Another issue is water. The north now produces more than 60% of China's grain thanks to expanded irrigation, yet groundwater supplies there continue to decrease and severe droughts have hit production. Although many global climate models predict that north China will become wetter, the region has become drier, perhaps too dry even to justify planned investment in new water infrastructure.

I am optimistic that these challenges can be overcome. China has introduced land-conversion rules that require developers and local governments to replace lost agricultural land, by draining swampland for example. The country has also invested heavily in improving cropland through efficient irrigation and mechanized cultivation and harvesting. And about 10 million hectares of marsh and flood land in China were converted to agricultural land between 1978 and 2008, although at a cost to ecosystems.

The government has pledged to invest four trillion renminbi (US$600 billion) over the next ten years to secure water supplies. Properly used, this investment could increase irrigated agricultural land by 10–20%, potentially boosting grain production by 5–10%. Even climate change could help. Glaciers in western China are likely to melt faster over the next few decades, and could water new farmland in that region. Then there is indoor, hydroponic cultivation, which has already entered China on a household scale for growing vegetables.

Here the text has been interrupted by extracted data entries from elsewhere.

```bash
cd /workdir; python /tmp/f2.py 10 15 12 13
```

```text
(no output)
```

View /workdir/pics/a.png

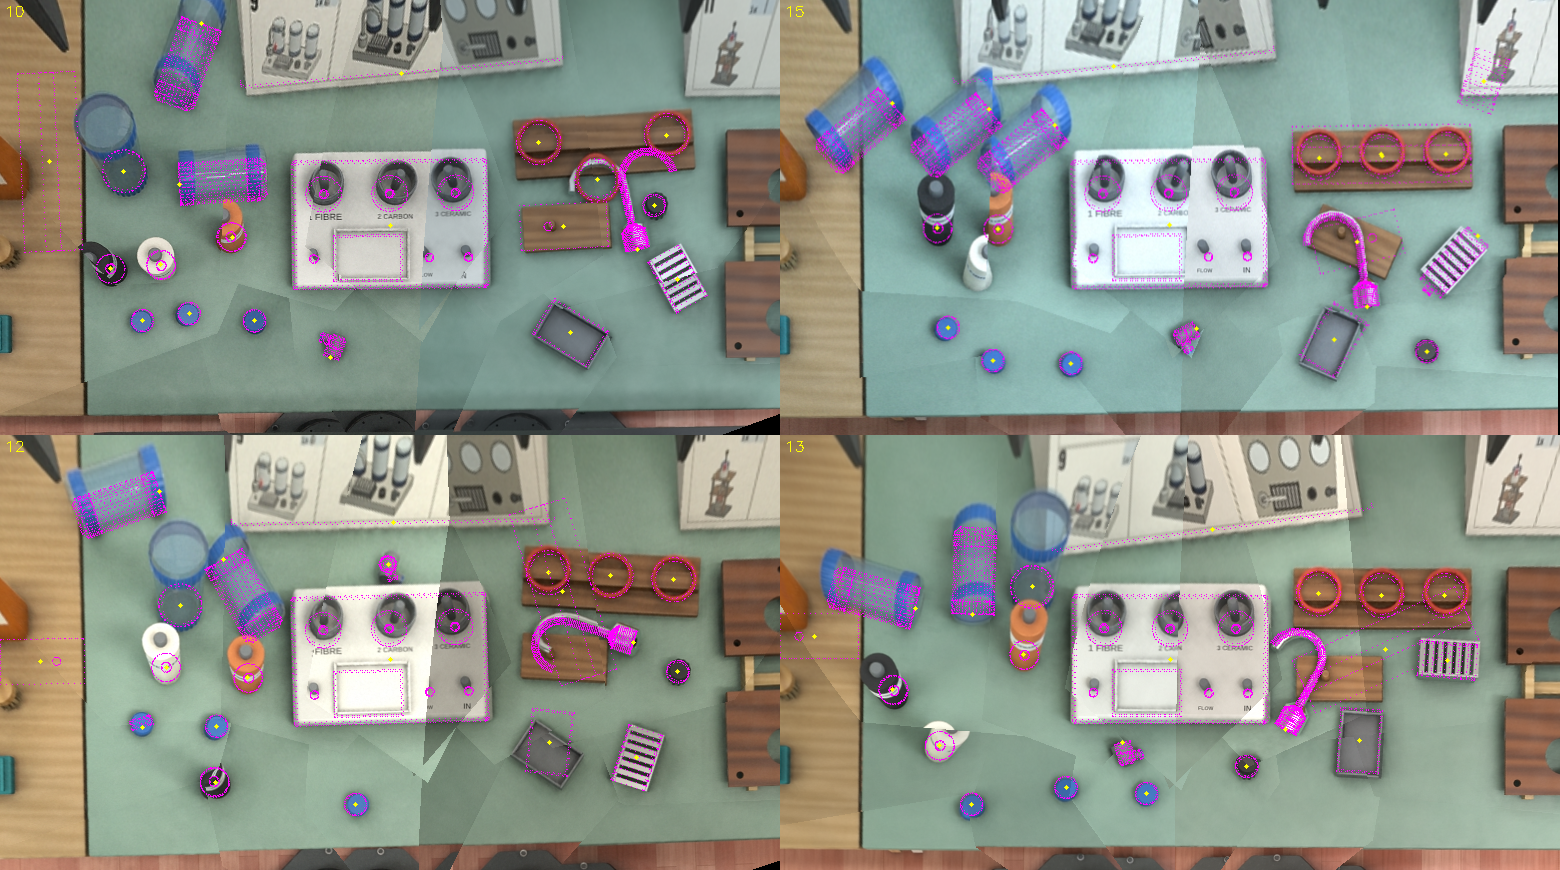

If per-capita grain consumption can be held stable, then to feed itself China would need only to increase grain production by 9%. Yes, the growing middle class wants to eat more meat, which requires more grain, but older people tend to eat less meat, so the demand could be balanced as the population ages. The country does not have to follow the Western model of development based on overconsumption. Thrift is deeply ingrained in the philosophy and culture of the people.

Brave policy decisions are needed. Better planning can regulate construction in rural and urban areas. Reducing the per-family area of land for residential construction would also help.

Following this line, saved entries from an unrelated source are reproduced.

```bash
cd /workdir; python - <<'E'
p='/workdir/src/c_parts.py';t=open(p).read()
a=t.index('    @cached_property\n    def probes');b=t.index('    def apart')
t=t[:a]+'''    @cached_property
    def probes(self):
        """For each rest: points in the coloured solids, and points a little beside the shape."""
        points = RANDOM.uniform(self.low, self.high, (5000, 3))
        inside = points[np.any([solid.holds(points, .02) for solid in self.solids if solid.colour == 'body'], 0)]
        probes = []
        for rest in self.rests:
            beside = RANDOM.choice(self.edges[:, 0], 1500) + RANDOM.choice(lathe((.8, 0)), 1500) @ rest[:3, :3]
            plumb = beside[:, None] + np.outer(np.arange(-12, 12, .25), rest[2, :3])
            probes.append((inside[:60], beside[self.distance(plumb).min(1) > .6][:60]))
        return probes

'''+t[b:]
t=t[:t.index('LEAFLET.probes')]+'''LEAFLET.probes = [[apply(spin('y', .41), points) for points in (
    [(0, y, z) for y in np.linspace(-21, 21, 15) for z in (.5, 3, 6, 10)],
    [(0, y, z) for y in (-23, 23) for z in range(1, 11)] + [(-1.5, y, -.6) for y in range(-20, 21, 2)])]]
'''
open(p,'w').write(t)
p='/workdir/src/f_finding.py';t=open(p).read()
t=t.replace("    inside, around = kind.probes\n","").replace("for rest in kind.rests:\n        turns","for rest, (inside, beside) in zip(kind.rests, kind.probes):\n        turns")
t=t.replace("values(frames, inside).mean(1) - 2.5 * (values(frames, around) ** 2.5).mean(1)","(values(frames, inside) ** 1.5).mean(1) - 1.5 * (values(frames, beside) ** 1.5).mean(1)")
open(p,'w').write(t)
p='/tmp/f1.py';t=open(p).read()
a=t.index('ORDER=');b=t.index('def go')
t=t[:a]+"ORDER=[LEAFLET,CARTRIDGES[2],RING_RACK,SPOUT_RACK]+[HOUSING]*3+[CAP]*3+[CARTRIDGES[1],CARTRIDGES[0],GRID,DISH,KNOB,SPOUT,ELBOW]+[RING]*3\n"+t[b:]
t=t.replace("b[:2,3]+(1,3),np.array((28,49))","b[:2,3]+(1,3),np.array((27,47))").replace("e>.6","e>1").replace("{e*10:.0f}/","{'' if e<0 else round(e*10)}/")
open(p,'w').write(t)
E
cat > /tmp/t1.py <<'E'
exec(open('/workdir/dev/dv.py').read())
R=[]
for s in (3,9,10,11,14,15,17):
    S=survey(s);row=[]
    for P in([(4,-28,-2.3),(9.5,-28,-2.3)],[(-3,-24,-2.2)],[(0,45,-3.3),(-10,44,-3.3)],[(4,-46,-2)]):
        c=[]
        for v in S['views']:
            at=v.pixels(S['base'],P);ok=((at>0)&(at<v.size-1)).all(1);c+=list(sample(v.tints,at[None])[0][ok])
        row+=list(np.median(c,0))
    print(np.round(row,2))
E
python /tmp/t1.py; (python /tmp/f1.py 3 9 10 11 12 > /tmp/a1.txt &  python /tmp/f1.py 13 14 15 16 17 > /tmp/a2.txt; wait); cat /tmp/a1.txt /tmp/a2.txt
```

Because of the trend towards urbanization, many rural residences will become vacant in the next 20–30 years. This land must be returned to agricultural use. With this in mind, building rural structures on stilts would avoid soil destruction and enable the reclamation of built-up land. China should abolish the permanent-residence registry system and stop floating farmer workers constructing rural residences.

Furthermore, as the cold Qinghai–Tibet plateau warms, China should look to develop cropland reserves there for emergency use. And in the rural south, the government should provide financial incentives for farmers to sow farmland currently left idle by a shortage of labour. An effective model could be worker-owned agricultural cooperatives directly linked to urban markets through subsidized transport.

Extra investment to train farmers and strengthen the role of agricultural specialists at the town and village level would protect and raise crop yields. The current promotion of college students to serve as village officers, for instance, could be enhanced with training on biodynamic farming technology and environmental protection.

With these measures, China can maintain the current level of agricultural land, and make full use of idle land. It could grow grain production, not by 9%, but by 20–30%. Given the country's remarkable achievements in population control and economic reform over the past 30 years, the world does not need to worry about having to feed China just yet.

Peng Gong is in the Center for Earth System Science at Tsinghua University, China, and the Department of Environmental Science, Policy and Management, University of California, Berkeley, USA.